Una hermosa e inédita carátula en la discografía nacional -consistente en coloridos dibujos representativos de cada uno de los diez temas, creación del artista chileno Patricio Andrade– insinuaba la madurez adquirida ya antes de oír la música.

A diferencia del disco debut, en el nuevo álbum Ortiga se desplegó en plenitud. Siguió soslayando la canción de denuncia, aunque “El panadero” (E. Barquero-J. Palazuelos) es una dolorosa crítica social, a la vez que “El Albertío” (Violeta Parra) una subrepticia burla a los militares en el poder.

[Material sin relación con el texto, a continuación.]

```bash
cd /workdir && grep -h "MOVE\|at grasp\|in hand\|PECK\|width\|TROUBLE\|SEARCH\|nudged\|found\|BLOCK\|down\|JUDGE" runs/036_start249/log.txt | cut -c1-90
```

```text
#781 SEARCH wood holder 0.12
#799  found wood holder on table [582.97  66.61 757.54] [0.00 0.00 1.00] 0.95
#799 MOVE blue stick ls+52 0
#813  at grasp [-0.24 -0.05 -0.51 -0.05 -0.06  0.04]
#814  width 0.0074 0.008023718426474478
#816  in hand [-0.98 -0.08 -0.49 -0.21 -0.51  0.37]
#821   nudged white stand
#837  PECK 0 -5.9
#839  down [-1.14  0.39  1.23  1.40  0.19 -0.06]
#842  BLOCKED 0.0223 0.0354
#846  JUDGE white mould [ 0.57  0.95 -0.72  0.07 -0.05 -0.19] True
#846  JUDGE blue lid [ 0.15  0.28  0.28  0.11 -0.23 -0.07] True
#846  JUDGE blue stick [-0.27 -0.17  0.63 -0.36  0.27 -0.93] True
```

Su mérito es la vinculación con Luis Advis y Jaime Soto León, dos de los más importantes compositores chilenos que amalgamaron la música clásica con la de raíz. Tres recreaciones llevan sus firmas. Advis recreó “Cantando por amor” (I. Parra-A. Rojas) y “Morrocoy” (Venezuela). Soto hizo lo propio con “Yugoeslavo”, fruto de un proyecto inconcluso con Ortiga para recrear temas étnicos de países lejanos. El conjunto no le fue en zaga y recreó “El herrero de la aldea” (Japón) y “Tonto malembe” (Venezuela). En lo local, también fue muy lograda la versión de “Mocito que vas remando” (Rolando Alarcón).

Es cierto, la autoría absoluta se redujo a dos temas –“Danza de los payasos” (García-Velis) y “Las tres pascualas” (Velis)-, equivalente a la mitad de la creación propia del álbum de 1976 (cuatro temas). Sin embargo, el nivel de las nuevas recreaciones marcó una diferencia rotunda con las del álbum debut, muy apegadas a las versiones originales de los temas sudamericanos incluidos aquella vez.

Advis -que seguiría unido a Ortiga por largos años- quedó satisfecho y así lo estampó en la contraportada del disco:

“El grupo instrumental y vocal Ortiga representa una de las más positivas manifestaciones del arte musical popular chileno y latinoamericano, tanto desde el punto de vista recreativo, como técnico e interpretativo”.